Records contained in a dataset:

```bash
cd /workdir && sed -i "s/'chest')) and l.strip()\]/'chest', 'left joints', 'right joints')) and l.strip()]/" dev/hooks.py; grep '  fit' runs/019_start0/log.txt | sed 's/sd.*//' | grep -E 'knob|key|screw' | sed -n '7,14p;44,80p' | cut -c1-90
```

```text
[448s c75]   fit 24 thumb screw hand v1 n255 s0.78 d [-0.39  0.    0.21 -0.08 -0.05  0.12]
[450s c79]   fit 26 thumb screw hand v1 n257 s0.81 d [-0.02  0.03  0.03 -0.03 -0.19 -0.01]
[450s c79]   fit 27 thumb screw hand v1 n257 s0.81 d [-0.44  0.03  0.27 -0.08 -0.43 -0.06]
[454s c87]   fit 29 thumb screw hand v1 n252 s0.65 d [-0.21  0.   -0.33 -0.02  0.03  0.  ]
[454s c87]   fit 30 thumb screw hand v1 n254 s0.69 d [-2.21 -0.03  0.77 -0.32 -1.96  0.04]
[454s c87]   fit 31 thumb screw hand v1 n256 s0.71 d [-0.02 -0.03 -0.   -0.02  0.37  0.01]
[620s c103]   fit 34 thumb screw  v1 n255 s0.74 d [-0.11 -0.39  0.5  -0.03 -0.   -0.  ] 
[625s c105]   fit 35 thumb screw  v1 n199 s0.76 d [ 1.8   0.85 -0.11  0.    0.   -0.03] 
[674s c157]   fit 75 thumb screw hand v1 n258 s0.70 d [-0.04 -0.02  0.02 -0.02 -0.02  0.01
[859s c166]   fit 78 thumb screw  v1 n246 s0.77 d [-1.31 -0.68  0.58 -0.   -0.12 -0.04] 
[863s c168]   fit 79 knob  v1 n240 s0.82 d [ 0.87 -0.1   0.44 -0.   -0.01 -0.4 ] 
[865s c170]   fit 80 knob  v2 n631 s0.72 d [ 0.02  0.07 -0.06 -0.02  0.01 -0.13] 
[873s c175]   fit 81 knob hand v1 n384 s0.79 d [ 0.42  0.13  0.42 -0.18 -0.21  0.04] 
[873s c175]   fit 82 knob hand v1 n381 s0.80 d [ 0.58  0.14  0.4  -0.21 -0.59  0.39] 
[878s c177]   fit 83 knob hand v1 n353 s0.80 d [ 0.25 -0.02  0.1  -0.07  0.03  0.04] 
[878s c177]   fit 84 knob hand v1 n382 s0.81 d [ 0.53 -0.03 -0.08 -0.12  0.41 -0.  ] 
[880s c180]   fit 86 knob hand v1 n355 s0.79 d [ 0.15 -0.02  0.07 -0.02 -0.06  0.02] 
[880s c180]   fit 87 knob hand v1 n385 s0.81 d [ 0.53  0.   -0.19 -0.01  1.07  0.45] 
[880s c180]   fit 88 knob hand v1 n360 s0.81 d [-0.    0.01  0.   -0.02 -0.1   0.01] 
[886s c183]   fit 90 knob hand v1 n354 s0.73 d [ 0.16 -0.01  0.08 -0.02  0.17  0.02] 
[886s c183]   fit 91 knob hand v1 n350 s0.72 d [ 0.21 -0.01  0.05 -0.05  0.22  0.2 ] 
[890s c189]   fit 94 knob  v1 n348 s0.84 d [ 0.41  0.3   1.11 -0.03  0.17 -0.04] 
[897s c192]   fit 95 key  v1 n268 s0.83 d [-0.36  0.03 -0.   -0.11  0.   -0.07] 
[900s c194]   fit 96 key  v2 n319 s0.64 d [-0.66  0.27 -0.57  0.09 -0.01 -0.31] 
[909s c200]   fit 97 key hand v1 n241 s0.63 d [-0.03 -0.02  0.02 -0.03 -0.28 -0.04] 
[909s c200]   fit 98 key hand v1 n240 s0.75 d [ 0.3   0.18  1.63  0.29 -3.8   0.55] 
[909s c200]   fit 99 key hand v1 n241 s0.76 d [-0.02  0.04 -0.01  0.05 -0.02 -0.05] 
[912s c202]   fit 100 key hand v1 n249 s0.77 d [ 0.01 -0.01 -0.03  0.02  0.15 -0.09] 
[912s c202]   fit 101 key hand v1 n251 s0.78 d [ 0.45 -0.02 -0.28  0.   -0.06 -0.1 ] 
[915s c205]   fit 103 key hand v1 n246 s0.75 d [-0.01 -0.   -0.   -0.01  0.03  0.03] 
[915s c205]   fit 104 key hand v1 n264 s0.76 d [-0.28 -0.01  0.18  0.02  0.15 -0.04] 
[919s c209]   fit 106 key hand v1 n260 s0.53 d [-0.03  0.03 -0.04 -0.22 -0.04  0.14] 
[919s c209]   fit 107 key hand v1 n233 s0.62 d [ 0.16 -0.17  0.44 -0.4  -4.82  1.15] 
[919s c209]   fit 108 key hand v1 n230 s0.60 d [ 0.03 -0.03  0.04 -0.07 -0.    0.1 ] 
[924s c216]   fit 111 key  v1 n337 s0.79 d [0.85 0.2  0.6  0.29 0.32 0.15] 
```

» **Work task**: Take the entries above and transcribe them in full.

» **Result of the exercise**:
```bash
cd /workdir && sed -i "s/'chest')) and l.strip()\]/'chest', 'left joints', 'right joints')) and l.strip()]/" dev/hooks.py; grep '  fit' runs/019_start0/log.txt | sed 's/sd.*//' | grep -E 'knob|key|screw' | sed -n '7,14p;44,80p' | cut -c1-90
```

```text
[448s c75]   fit 24 thumb screw hand v1 n255 s0.78 d [-0.39  0.    0.21 -0.08 -0.05  0.12]
[450s c79]   fit 26 thumb screw hand v1 n257 s0.81 d [-0.02  0.03  0.03 -0.03 -0.19 -0.01]
[450s c79]   fit 27 thumb screw hand v1 n257 s0.81 d [-0.44  0.03  0.27 -0.08 -0.43 -0.06]
[454s c87]   fit 29 thumb screw hand v1 n252 s0.65 d [-0.21  0.   -0.33 -0.02  0.03  0.  ]
[454s c87]   fit 30 thumb screw hand v1 n254 s0.69 d [-2.21 -0.03  0.77 -0.32 -1.96  0.04]
[454s c87]   fit 31 thumb screw hand v1 n256 s0.71 d [-0.02 -0.03 -0.   -0.02  0.37  0.01]
[620s c103]   fit 34 thumb screw  v1 n255 s0.74 d [-0.11 -0.39  0.5  -0.03 -0.   -0.  ] 
[625s c105]   fit 35 thumb screw  v1 n199 s0.76 d [ 1.8   0.85 -0.11  0.    0.   -0.03] 
[674s c157]   fit 75 thumb screw hand v1 n258 s0.70 d [-0.04 -0.02  0.02 -0.02 -0.02  0.01
[859s c166]   fit 78 thumb screw  v1 n246 s0.77 d [-1.31 -0.68  0.58 -0.   -0.12 -0.04] 
[863s c168]   fit 79 knob  v1 n240 s0.82 d [ 0.87 -0.1   0.44 -0.   -0.01 -0.4 ] 
[865s c170]   fit 80 knob  v2 n631 s0.72 d [ 0.02  0.07 -0.06 -0.02  0.01 -0.13] 
[873s c175]   fit 81 knob hand v1 n384 s0.79 d [ 0.42  0.13  0.42 -0.18 -0.21  0.04] 
[873s c175]   fit 82 knob hand v1 n381 s0.80 d [ 0.58  0.14  0.4  -0.21 -0.59  0.39] 
[878s c177]   fit 83 knob hand v1 n353 s0.80 d [ 0.25 -0.02  0.1  -0.07  0.03  0.04] 
[878s c177]   fit 84 knob hand v1 n382 s0.81 d [ 0.53 -0.03 -0.08 -0.12  0.41 -0.  ] 
[880s c180]   fit 86 knob hand v1 n355 s0.79 d [ 0.15 -0.02  0.07 -0.02 -0.06  0.02] 
[880s c180]   fit 87 knob hand v1 n385 s0.81 d [ 0.53  0.   -0.19 -0.01  1.07  0.45] 
[880s c180]   fit 88 knob hand v1 n360 s0.81 d [-0.    0.01  0.   -0.02 -0.1   0.01] 
[886s c183]   fit 90 knob hand v1 n354 s0.73 d [ 0.16 -0.01  0.08 -0.02  0.17  0.02] 
[886s c183]   fit 91 knob hand v1 n350 s0.72 d [ 0.21 -0.01  0.05 -0.05  0.22  0.2 ] 
[890s c189]   fit 94 knob  v1 n348 s0.84 d [ 0.41  0.3   1.11 -0.03  0.17 -0.04] 
[897s c192]   fit 95 key  v1 n268 s0.83 d [-0.36  0.03 -0.   -0.11  0.   -0.07] 
[900s c194]   fit 96 key  v2 n319 s0.64 d [-0.66  0.27 -0.57  0.09 -0.01 -0.31] 
[909s c200]   fit 97 key hand v1 n241 s0.63 d [-0.03 -0.02  0.02 -0.03 -0.28 -0.04] 
[909s c200]   fit 98 key hand v1 n240 s0.75 d [ 0.3   0.18  1.63  0.29 -3.8   0.55] 
[909s c200]   fit 99 key hand v1 n241 s0.76 d [-0.02  0.04 -0.01  0.05 -0.02 -0.05] 
[912s c202]   fit 100 key hand v1 n249 s0.77 d [ 0.01 -0.01 -0.03  0.02  0.15 -0.09] 
[912s c202]   fit 101 key hand v1 n251 s0.78 d [ 0.45 -0.02 -0.28  0.   -0.06 -0.1 ] 
[915s c205]   fit 103 key hand v1 n246 s0.75 d [-0.01 -0.   -0.   -0.01  0.03  0.03] 
[915s c205]   fit 104 key hand v1 n264 s0.76 d [-0.28 -0.01  0.18  0.02  0.15 -0.04] 
[919s c209]   fit 106 key hand v1 n260 s0.53 d [-0.03  0.03 -0.04 -0.22 -0.04  0.14] 
[919s c209]   fit 107 key hand v1 n233 s0.62 d [ 0.16 -0.17  0.44 -0.4  -4.82  1.15] 
[919s c209]   fit 108 key hand v1 n230 s0.60 d [ 0.03 -0.03  0.04 -0.07 -0.    0.1 ] 
[924s c216]   fit 111 key  v1 n337 s0.79 d [0.85 0.2  0.6  0.29 0.32 0.15] 
```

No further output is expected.